“Let us consider it settled that way, then, Roger; and we shall see what sort of luck the best of bait will fetch us. In some of the old stumps and dead wood we can find big, fat grubs, which I am sure the fish will take to savagely.”

“I mean to start looking for bait this very evening when we make camp,” declared Roger, evincing the greatest interest, for the memory of the feast they had enjoyed when that splendid speckled fish was broiled over the red coals had haunted him ever since.

That afternoon the air was unusually clear, and every one was able to see, off in the distance, the lofty peaks of the mountain barrier which must be scaled by the adventurous travelers before they could hope to reach the slopes, on the west, leading down to the blue waters of the Pacific. Somehow the knowledge that on this summer day they had almost arrived at another positive stage of their great undertaking inspired their hearts with fresh hope.

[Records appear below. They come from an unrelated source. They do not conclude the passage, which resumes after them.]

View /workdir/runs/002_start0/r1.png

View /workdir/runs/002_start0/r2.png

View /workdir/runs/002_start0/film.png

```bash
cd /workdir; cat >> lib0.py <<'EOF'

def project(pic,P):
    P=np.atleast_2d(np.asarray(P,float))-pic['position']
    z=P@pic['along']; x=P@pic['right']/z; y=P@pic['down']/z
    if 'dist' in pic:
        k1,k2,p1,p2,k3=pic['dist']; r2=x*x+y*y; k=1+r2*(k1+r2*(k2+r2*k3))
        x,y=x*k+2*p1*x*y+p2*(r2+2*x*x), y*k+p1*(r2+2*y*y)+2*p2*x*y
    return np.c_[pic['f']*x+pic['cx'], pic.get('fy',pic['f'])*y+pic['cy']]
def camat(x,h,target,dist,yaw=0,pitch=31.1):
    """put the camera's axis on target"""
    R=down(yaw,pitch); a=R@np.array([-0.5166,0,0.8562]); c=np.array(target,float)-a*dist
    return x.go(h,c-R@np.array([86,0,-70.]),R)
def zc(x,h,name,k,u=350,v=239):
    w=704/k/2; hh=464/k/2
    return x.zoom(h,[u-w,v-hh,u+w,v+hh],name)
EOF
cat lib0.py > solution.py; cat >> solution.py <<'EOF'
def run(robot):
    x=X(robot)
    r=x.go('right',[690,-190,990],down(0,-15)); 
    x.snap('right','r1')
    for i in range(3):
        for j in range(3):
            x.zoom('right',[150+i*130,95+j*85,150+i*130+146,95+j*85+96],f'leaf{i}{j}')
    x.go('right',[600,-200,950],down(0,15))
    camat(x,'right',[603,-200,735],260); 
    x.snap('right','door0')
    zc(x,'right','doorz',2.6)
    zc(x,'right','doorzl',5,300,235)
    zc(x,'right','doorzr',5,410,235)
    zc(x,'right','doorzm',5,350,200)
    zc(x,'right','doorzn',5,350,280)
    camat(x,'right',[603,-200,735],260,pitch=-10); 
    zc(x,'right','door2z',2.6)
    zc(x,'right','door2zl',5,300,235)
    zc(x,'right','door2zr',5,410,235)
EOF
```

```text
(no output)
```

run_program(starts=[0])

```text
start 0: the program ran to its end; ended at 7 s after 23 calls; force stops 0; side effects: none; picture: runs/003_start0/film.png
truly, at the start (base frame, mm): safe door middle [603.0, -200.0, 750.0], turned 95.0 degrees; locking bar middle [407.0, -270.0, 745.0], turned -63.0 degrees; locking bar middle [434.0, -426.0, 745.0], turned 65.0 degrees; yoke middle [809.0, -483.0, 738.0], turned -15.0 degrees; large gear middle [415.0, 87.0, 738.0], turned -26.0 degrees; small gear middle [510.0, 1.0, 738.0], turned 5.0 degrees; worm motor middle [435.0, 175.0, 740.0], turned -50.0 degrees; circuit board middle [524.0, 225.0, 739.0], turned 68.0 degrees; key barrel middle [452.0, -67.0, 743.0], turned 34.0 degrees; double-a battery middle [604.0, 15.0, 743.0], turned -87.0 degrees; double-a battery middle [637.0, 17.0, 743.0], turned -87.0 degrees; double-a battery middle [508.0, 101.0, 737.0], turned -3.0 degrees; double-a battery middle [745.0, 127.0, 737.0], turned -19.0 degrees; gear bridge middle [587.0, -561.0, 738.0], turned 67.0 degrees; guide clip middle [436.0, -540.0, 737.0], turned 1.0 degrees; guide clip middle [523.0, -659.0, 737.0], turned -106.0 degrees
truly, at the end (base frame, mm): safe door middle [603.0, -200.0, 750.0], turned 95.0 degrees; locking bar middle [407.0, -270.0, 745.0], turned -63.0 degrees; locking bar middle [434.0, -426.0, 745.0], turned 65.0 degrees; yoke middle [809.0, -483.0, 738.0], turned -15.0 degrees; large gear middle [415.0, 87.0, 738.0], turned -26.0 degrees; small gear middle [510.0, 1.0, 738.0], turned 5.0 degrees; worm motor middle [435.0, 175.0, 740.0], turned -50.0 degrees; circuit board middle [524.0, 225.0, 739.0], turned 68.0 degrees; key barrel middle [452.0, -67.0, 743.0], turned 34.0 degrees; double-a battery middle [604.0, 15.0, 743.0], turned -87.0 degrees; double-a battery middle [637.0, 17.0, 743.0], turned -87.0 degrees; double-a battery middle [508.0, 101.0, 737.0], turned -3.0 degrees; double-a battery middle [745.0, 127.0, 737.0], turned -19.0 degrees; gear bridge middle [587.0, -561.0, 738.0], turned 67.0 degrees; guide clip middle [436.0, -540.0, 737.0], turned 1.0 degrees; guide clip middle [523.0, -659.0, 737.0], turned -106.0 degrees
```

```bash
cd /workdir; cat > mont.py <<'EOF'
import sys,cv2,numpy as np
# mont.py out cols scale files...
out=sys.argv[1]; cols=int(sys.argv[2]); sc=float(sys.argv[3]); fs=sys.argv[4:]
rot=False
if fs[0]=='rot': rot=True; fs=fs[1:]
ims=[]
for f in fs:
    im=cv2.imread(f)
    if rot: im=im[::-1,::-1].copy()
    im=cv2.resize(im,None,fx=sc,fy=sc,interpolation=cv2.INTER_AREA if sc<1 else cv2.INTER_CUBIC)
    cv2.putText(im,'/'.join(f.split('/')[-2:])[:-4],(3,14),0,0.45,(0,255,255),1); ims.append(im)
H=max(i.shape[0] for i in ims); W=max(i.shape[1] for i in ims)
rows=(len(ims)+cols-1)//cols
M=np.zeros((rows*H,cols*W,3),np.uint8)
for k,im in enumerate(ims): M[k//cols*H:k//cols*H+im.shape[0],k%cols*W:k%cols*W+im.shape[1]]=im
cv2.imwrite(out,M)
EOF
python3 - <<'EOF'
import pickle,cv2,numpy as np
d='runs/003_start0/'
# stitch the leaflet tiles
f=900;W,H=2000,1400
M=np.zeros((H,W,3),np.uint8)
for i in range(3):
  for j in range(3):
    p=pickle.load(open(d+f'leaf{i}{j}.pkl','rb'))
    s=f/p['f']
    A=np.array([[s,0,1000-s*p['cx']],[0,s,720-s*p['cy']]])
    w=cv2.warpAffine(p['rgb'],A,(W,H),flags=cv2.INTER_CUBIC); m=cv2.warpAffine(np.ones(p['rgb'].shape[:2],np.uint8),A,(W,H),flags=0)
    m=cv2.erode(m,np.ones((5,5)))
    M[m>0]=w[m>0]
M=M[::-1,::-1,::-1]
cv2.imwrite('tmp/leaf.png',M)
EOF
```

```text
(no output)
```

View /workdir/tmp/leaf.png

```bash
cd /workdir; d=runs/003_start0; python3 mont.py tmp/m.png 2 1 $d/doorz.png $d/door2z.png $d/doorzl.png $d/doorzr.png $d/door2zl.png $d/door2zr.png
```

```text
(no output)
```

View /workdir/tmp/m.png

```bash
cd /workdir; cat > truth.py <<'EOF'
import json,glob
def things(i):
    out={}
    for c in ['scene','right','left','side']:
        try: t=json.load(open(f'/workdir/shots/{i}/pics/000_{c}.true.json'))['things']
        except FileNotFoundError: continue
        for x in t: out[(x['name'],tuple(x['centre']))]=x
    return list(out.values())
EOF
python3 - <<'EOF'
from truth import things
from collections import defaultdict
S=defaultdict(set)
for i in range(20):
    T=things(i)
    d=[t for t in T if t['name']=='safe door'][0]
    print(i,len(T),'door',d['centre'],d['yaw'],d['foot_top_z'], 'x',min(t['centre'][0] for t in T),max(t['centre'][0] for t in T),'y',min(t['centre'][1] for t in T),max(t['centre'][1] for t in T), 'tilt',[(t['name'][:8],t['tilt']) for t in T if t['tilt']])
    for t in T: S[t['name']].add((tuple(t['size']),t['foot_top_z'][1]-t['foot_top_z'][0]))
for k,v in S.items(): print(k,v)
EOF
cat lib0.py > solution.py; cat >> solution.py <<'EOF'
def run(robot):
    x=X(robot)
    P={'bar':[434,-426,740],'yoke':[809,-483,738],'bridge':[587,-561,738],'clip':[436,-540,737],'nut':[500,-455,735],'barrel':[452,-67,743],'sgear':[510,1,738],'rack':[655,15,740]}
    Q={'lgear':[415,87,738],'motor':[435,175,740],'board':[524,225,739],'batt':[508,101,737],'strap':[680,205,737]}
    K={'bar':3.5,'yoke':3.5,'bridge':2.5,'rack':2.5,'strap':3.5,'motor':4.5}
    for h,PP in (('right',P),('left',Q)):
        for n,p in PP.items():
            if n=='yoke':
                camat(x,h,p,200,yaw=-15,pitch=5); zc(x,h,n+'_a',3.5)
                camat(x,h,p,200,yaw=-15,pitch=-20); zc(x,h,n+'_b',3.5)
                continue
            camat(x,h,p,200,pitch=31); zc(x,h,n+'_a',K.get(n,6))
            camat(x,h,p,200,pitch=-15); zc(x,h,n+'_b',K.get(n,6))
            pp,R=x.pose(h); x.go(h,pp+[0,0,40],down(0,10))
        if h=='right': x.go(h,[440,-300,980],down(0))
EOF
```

And in that cheering atmosphere camp was made when the shadows began to fall.


CHAPTER XII
ON FISHING BENT

“If you think you can get on without me, Dick, I’d like to slip away for a little time,” Roger was saying, after the boats had been run ashore, the horses tethered among the trees, and preparations for supper, with an attendant air of bustle, were well underway.

Of course Dick knew what was in the wind. He had not forgotten the remark made by his comrade that, if the chances were favorable, he meant to spend half an hour or so that evening collecting worms and grubs to be used as bait when they tried their luck at fishing on the next day.

“To be sure I can,” he told Roger, with a smile. “All you have to do is to trot along with your hatchet, and something to put the grubs in—if you find any.”

“Oh! I’m not afraid of being left in the lurch there,” asserted Roger, stoutly. “I can see plenty of signs of dead wood around here. A fierce storm must have swept across this section many years ago, that leveled plenty of big trees, which are now rotting on the ground. Grubs like to hide in that sort of decayed stuff. Look for me by the time it gets dusk.”